目を瞑っているときに一番強くみられる。より正確には、目を瞑っているときに「視覚野」で非常に顕著に現れる. 目を閉じると後頭葉で増強.

DMNとアルファ波

反相関の関係

雑念を抑える → DMN抑制 → 前頭アルファ上昇

感覚抑制とアルファ波

  • 後頭部のアルファ波が強いとき、視覚刺激への反応が抑制される
  • 体性感覚野のアルファ波(ミューリズム)が強いとき、触覚刺激への反応が抑制される

💡アルファ波!=リラックス

リラックスの深さは 後頭部α→前頭部θ→δ の連続スペクトル

メディアの影響が強い

  • 1950〜70年代にアルファ波の研究が盛んだった
  • 「ストレスでアルファ波が減り、瞑想でアルファ波が増える」ことが分かった
  • メディアが「アルファ波=癒し・リラックス」と単純化

🌊SMR波

SMR(Sensorimotor Rhythm). 12-15Hzの脳波リズムで、主に運動野(中心溝付近)で観察される

  • 周波数帯域: 12-15 Hz
  • 発生部位: 感覚運動野(中心溝付近)(C3、Cz、C4電極位置)
  • 増加する条件: 身体を静止させている時、運動を抑制している時
  • 関連する状態: 集中、落ち着き、運動抑制

リラックスと集中の中間にある覚醒状態(いわゆる「ゾーン」に入っている状態)に現れる脳波

  • <2025-12-05 Fri 09:51> Museだと前方(AF)に強く現れる. 後方(TP)へは伝搬したと推測.

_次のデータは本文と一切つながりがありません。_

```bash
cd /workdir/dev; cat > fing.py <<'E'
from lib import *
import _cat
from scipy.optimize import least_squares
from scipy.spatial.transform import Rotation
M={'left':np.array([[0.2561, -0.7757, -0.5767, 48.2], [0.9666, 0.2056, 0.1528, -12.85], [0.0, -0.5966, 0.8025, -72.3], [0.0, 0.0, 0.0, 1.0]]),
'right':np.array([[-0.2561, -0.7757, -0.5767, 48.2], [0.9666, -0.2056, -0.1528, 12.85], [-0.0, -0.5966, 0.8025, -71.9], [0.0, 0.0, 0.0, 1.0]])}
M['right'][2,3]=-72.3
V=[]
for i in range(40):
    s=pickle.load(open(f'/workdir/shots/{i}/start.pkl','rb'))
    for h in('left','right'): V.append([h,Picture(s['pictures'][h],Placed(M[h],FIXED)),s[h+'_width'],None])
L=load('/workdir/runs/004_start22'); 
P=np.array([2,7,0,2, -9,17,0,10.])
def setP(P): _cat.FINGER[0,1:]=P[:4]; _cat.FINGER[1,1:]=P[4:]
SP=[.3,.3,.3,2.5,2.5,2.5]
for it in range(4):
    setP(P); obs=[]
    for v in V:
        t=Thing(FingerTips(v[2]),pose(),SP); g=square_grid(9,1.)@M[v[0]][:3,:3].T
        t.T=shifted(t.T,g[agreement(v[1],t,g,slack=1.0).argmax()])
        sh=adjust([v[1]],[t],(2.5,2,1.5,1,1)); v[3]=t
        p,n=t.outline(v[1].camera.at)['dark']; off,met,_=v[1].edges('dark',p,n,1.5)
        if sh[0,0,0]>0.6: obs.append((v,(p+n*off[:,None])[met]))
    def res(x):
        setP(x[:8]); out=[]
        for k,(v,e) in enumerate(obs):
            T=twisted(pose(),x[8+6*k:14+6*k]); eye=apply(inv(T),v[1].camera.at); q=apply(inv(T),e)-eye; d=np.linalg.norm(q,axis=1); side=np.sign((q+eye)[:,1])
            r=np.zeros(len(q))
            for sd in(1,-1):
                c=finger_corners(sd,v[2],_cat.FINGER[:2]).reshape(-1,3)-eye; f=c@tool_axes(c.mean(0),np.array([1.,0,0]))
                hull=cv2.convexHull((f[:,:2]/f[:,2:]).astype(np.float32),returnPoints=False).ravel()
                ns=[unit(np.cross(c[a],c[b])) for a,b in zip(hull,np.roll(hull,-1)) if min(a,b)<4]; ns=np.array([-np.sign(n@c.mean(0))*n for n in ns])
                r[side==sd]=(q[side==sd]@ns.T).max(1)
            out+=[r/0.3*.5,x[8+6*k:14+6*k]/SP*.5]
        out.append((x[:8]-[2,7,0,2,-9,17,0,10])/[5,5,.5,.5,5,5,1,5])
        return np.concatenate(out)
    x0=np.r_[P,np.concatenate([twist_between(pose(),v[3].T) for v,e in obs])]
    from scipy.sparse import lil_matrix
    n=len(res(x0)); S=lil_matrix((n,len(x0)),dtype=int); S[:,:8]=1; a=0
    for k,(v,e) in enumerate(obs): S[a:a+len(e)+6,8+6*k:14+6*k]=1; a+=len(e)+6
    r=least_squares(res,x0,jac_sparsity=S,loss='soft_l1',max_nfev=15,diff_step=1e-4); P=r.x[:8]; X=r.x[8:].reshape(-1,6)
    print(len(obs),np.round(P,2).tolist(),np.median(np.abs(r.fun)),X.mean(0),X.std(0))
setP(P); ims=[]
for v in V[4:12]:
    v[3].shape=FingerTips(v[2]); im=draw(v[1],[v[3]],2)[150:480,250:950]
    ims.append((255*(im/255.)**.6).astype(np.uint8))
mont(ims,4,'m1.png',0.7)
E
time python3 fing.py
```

  • メンタルヘルス: SMR波を増やすことで、リラックスと集中が両立するバランスの取れた精神状態を目指すことが可能です
  • ADHD: SMRを増強し、シータ波を抑制するプロトコルが注意力向上に効果的

信号源

  • 筋に「動け!」と指令を送る一次運動野
  • 一次運動野に隣接していて筋や皮膚感覚の情報を受け取る一次体性感覚野
  • C3 ← 中心溝 → C4

一次運動野とアルファ波

運動をしていないでじっとしているときには運動野のあたりでアルファ波が強い. 運動を始めると、そのアルファ波が弱まる(事象関連脱同期, Event-related desynchronization, ERDと呼ばれる現象)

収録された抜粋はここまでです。